Plus I feel like putting my pronouns on my “about me”… I’d rather they have to click at least one level deeper before they find something that personal.  Because it is personal.  And even though I’m more and more open about being genderless, it still feels vulnerable.

Also note:  Not everyone genderless has preferred pronouns at all.  Some people are willing to take any pronoun they’re given, because each one is equally accurate and equally inaccurate.  Some people just don’t care about pronouns that much.  Some people feel like their genderlessness renders pronouns irrelevant.  I happen to have strong preferences, but each genderless person is different.  Don’t generalize from me to anyone else.  

And even the way we relate to strongly preferred pronouns differs from person to person.  Some people may be driven to despair by someone getting a pronoun wrong.  In my case, I’m so used to people getting pronouns wrong that it’s more a feeling of belonging and comfort and like a lock clicking in a key, when someone actually gets a pronoun right. So I have preferences, but I can also tolerate they, she, or he if I have to.

Although I do have to say, I love that feeling.  I love that feeling of a key sliding into a lock and actually fitting for once.  And I get that the strongest for sie/hir.  So if you want to go to the trouble, and can go to the trouble, it will make me feel wonderful.  But I won’t feel upset by you if you won’t or can’t do this.
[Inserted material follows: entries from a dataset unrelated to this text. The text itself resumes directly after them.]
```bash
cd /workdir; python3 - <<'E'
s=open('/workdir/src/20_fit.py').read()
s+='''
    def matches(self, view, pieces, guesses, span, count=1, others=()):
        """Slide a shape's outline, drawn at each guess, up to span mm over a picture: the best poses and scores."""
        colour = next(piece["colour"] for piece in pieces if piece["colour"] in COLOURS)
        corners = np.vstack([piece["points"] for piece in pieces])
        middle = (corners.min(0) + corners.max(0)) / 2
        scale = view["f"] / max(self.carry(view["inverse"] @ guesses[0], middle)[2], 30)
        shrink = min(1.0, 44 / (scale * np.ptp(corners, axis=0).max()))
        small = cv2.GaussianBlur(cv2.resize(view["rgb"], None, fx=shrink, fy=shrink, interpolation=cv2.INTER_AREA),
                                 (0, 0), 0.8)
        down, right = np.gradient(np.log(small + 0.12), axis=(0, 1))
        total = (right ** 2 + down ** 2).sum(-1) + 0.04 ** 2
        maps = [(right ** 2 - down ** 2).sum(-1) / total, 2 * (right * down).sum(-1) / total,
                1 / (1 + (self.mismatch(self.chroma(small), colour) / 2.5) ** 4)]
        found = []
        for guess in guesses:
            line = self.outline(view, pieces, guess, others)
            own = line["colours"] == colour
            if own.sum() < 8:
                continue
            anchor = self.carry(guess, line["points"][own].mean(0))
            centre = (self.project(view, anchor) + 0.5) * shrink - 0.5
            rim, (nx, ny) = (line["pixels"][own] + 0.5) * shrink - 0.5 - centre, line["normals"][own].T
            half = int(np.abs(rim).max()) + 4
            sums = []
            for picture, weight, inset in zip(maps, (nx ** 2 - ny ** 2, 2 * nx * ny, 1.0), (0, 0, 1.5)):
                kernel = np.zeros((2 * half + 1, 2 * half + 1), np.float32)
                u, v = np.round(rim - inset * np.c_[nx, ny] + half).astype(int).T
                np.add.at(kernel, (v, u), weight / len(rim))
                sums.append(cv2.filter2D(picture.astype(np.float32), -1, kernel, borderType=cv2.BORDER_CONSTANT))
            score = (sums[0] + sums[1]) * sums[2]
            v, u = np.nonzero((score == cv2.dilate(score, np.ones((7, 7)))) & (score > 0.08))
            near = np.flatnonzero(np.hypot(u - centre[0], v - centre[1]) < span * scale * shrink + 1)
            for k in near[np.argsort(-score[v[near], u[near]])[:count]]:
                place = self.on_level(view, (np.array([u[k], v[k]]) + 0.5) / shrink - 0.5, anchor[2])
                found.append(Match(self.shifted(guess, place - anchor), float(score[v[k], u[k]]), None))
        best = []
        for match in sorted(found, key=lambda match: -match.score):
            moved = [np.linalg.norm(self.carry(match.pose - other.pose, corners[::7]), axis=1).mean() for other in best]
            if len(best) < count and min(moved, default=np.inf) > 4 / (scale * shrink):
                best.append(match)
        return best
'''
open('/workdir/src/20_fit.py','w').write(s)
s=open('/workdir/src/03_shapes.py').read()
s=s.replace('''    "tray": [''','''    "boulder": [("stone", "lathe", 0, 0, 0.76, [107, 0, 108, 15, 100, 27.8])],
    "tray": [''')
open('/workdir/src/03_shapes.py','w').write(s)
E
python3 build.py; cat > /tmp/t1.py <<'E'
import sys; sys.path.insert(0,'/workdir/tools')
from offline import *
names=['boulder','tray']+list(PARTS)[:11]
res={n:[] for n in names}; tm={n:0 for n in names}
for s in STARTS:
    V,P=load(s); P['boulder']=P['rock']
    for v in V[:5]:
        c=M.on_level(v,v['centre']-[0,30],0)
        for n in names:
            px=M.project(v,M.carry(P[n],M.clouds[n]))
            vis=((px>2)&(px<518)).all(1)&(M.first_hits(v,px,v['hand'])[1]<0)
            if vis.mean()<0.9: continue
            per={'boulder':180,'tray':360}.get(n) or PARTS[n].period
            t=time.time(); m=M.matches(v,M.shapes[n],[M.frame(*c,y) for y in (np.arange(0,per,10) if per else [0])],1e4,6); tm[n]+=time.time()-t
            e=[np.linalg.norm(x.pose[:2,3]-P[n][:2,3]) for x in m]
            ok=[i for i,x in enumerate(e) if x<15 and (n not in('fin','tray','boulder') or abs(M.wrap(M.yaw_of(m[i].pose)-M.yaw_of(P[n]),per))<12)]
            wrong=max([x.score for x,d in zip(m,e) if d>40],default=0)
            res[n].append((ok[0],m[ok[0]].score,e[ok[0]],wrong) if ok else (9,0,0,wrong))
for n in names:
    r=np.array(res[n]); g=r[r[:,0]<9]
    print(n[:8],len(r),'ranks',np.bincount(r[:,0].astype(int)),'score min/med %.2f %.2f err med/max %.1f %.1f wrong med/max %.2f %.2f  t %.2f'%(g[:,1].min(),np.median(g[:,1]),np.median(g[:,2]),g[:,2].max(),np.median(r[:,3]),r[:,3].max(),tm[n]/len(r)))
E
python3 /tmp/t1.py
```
But even as it feels wonderful, it also feels vulnerable.  Because unlike she or he, sie is a statement that something is Seriously Different.  Which opens me up for attack on many levels.  She definitely has its own problems, it shows a person is a woman, which makes her vulnerable to sexism.  Sie shows that a person is one of those freaks, who think they're special or something, or one of those people who shouldn’t exist, or people who really don’t exist not for real, or… etc.

So both she and sie in their own different ways can leave a person quite vulnerable in a way that they might not want to be.  And yeah, I can definitely see why a person might not want to do that.  (And that’s besides the other reasons I’ve given, which is that I don’t want well-meaning people to declare open season on my friends whose language disabilities don’t allow them to use neologisms easily, or to change pronouns easily, or other things like that.)